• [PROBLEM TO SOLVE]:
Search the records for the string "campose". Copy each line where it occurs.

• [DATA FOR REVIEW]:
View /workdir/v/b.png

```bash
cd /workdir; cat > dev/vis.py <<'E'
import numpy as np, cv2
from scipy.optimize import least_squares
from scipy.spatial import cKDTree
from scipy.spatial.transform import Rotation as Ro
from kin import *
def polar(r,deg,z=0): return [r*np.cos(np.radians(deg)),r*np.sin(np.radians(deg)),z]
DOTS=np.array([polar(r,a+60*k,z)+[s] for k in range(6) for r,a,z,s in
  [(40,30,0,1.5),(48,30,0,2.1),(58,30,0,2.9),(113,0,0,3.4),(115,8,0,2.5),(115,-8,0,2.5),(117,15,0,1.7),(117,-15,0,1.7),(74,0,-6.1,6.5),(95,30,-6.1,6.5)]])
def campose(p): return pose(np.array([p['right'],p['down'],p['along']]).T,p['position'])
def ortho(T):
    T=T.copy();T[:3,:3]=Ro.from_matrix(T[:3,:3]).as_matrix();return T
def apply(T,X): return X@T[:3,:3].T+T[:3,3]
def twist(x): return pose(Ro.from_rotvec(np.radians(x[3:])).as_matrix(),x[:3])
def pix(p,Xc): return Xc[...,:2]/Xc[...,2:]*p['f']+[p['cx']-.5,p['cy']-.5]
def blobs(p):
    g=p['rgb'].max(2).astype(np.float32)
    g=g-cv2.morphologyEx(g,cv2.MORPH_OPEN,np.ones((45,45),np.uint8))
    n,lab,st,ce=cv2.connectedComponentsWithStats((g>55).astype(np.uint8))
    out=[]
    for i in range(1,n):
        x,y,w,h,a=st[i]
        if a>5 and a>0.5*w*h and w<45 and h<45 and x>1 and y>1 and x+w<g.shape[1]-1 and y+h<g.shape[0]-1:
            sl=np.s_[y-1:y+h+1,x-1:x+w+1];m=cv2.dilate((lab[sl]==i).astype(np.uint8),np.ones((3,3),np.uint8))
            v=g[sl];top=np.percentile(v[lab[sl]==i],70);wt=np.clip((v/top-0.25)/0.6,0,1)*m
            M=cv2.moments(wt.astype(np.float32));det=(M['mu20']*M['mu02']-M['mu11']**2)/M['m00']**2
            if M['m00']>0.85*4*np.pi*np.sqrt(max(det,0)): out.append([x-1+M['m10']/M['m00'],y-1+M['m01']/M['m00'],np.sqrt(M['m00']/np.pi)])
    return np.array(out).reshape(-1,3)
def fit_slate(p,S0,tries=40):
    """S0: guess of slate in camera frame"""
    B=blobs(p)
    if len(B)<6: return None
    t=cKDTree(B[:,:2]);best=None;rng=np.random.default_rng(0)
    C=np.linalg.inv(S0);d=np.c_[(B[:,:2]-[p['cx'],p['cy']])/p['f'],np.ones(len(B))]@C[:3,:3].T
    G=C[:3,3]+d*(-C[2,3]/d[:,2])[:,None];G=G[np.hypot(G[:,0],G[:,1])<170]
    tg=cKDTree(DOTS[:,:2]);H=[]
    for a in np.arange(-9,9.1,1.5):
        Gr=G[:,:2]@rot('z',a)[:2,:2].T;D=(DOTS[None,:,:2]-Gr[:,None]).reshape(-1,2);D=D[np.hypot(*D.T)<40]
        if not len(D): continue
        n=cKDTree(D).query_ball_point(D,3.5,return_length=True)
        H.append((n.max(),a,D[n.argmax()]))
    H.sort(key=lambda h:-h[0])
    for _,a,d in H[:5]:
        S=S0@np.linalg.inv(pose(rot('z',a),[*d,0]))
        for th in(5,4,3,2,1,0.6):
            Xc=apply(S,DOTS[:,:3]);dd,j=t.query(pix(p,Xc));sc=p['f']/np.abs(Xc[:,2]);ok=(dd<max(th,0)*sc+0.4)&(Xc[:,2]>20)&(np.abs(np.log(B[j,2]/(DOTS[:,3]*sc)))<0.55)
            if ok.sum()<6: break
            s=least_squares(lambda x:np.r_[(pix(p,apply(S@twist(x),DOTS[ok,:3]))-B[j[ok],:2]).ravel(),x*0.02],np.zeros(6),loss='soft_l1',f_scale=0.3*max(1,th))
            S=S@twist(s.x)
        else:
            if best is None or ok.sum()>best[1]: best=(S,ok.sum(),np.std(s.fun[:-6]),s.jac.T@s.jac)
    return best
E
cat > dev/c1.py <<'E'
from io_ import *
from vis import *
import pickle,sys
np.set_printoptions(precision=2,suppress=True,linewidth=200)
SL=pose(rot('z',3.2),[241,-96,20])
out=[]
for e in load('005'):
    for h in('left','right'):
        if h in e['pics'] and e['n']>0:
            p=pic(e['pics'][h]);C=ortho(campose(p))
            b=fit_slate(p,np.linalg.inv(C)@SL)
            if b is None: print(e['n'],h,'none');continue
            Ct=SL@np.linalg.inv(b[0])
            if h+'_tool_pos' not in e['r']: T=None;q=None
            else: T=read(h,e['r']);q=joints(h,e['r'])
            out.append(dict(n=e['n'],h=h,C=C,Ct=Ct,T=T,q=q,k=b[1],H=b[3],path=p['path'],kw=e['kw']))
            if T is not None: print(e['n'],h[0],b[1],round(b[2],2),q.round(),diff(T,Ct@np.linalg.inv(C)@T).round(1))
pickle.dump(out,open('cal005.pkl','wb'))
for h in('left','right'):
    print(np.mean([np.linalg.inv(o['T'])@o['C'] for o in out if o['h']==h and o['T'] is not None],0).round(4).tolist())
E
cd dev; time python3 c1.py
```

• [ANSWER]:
def campose(p): return pose(np.array([p['right'],p['down'],p['along']]).T,p['position'])
            p=pic(e['pics'][h]);C=ortho(campose(p))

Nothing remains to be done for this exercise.